Une conjoncture dégradée sur tous les fronts
Avec un indice PMI tombé à 45,2 en novembre, contre 46,0 en octobre, le secteur manufacturier européen s'enfonce dans la récession. Un mauvais bulletin de santé partagé par les poids lourds industriels du Vieux continent :
- L'Allemagne, première économie européenne, est l'une des plus touchées avec un PMI au plus bas depuis 2020
- En France aussi, la contraction de l'activité manufacturière s'est accélérée
- Même constat de repli en Italie et en Espagne
Plusieurs indicateurs sont au rouge : chute des nouvelles commandes, recul marqué de la production, baisse des prix et des effectifs... Autant de signaux défavorables laissant présager un hiver difficile pour l'industrie européenne. D'autant que les tensions géopolitiques, de la guerre en Ukraine aux menaces de taxes douanières brandies par Donald Trump, assombrissent l'horizon du commerce international.
Défi n°1 : enrayer la chute des commandes
Premier enjeu crucial pour les industriels européens : stopper l'hémorragie des commandes, principale cause du ralentissement de la production. Un défi de taille dans un contexte de guerre en Ukraine, d'inflation galopante et de pouvoir d'achat en berne.
Il n'y a aucun signe d'une prochaine reprise des commandes au vu de la conjoncture actuelle.
- Cyrus de la Rubia, économiste en chef de la Hamburg Commercial Bank
Pour relancer la demande, certains misent sur des relocalisations de productions clés en Europe, tandis que d'autres parient sur l'export hors UE et une montée en gamme innovante pour séduire de nouveaux clients. Une équation complexe à résoudre pour enrayer la spirale baissière.
Défi n°2 : Investir malgré la crise
Autre impératif stratégique : maintenir les investissements malgré la dégradation des trésoreries. Une gageure alors que de nombreuses usines tournent au ralenti et que les coûts des matières premières et de l'énergie flambent. Pourtant, réduire les budgets d'innovations technologiques ou de transition écologique serait une erreur fatale pour la compétitivité future de l'industrie européenne. Nombreux sont les industriels qui refusent de sacrifier leurs projets de long terme sur l'autel des difficultés de court terme.
Il est vital de continuer à investir dans la modernisation de nos outils et le développement de solutions innovantes, même si le retour sur investissement est plus long. C'est le prix à payer pour rester dans la course mondiale.
- Un dirigeant d'ETI industrielle française
Robotisation, recyclage, efficacité énergétique, industrie 4.0... Les chantiers ne manquent pas pour renforcer l'outil industriel européen. Encore faut-il trouver les financements dans une période de vaches maigres. Un vrai casse-tête pour les trésoriers d'usine !
Défi n°3 : Attirer les talents malgré la crise
Dans ce climat anxiogène, les industriels doivent aussi relever le défi des ressources humaines. Comment attirer et fidéliser les compétences malgré les plans sociaux qui se profilent ? Un enjeu d'autant plus épineux que l'industrie peine déjà à recruter de jeunes diplômés, peu attirés par les métiers de production.
Pourtant, renoncer à embaucher les talents de demain serait hypothéquer la reprise future. D'où l'importance de soigner sa marque employeur, de miser sur la formation et de réenchanter les métiers industriels. Autant de clés pour préparer l'avenir malgré la tempête.
Coupes claires dans les effectifs ou préservation des compétences en attendant des jours meilleurs ? Chaque industriel doit trouver le bon équilibre pour passer le cap de la crise.

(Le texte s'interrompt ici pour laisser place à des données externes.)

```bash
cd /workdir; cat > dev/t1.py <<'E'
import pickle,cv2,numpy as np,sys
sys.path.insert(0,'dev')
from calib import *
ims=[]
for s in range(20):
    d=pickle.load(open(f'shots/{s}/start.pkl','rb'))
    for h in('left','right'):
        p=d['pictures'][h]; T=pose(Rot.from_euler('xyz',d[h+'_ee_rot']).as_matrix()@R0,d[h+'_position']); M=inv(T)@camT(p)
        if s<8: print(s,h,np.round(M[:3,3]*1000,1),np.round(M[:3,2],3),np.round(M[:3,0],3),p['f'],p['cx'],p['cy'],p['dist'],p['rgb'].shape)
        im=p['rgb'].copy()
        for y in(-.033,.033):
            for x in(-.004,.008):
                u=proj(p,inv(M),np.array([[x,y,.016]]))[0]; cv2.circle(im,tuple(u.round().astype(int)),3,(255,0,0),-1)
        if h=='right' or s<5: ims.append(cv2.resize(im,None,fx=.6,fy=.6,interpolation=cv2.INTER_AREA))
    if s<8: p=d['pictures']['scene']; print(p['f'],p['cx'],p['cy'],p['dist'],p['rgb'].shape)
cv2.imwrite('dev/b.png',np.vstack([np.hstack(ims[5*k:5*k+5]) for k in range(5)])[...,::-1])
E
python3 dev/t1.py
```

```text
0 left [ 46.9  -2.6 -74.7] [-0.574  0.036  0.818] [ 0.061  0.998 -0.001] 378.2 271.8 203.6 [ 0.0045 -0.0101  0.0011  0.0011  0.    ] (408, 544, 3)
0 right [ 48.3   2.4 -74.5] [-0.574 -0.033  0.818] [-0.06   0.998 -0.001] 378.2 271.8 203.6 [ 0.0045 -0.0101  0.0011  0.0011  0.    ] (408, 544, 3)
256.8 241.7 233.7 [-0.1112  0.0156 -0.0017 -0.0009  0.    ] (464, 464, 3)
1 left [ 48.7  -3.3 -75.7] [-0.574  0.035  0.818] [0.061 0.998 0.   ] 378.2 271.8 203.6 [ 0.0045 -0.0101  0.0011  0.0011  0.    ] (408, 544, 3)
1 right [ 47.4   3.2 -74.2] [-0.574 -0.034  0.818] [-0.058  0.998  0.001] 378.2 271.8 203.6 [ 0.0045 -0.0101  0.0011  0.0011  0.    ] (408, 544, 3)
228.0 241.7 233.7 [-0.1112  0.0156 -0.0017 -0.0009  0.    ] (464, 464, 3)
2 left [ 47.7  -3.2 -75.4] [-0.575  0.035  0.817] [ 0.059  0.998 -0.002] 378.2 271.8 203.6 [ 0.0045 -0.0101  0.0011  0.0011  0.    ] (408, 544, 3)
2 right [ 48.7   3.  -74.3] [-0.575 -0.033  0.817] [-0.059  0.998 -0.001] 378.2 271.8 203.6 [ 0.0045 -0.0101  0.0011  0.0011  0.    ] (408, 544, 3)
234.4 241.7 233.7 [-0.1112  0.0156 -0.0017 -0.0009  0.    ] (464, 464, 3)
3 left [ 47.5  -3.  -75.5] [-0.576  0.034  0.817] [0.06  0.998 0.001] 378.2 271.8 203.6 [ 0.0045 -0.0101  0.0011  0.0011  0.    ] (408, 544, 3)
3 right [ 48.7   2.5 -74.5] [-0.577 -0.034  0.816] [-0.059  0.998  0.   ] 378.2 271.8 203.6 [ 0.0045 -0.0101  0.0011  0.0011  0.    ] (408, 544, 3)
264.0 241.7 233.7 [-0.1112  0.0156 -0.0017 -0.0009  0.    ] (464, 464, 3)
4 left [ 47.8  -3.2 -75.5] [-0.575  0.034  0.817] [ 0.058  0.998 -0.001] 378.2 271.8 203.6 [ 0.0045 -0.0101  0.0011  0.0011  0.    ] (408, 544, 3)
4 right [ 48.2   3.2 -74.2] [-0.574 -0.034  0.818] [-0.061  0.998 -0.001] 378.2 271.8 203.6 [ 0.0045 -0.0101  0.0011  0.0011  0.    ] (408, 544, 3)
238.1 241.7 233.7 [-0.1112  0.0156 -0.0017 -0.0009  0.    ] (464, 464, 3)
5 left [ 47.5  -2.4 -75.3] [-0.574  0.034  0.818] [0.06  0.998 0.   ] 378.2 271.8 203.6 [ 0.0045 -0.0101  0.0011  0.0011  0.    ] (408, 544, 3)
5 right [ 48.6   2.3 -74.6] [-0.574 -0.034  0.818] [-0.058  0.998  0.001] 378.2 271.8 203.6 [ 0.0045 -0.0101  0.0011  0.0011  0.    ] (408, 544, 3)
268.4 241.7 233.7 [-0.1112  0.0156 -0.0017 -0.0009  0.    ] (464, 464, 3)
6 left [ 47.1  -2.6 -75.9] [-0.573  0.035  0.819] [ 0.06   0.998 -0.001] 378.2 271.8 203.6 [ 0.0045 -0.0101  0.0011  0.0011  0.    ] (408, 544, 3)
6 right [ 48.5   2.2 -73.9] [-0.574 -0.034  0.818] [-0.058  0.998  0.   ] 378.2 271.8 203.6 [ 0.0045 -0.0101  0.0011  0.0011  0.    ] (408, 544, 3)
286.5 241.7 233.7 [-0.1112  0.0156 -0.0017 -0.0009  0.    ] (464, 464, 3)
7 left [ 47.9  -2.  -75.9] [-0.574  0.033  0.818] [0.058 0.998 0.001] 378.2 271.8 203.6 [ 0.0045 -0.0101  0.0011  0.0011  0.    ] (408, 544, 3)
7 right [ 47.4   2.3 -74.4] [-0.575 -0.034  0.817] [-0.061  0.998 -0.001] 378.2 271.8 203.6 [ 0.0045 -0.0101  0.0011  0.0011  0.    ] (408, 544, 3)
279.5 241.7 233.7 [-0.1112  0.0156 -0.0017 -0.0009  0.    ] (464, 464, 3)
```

Cap sur la reprise malgré la crise
Malgré cet environnement pour le moins chahuté, les industriels européens n'ont pas dit leur dernier mot. Beaucoup sont déjà engagés dans des stratégies offensives pour traverser la tempête et préparer la reprise :
- Relocalisations et reshoring de productions stratégiques sur le sol européen
- Conquête de nouveaux marchés à l'export dans les zones en croissance
- Accélération des investissements de modernisation et d'innovation
- Montée en puissance du made in Europe et de la souveraineté industrielle
- Positionnement sur les marchés d'avenir : greentech, santé, mobilités...
Autant de paris stratégiques pour sortir par le haut de ce nouveau choc conjoncturel. Avec un mot d'ordre : continuer d'investir aujourd'hui dans l'industrie de demain, malgré les vents contraires. Un défi majeur pour la réindustrialisation du Vieux Continent, plus que jamais à la croisée des chemins. Les prochains mois seront décisifs !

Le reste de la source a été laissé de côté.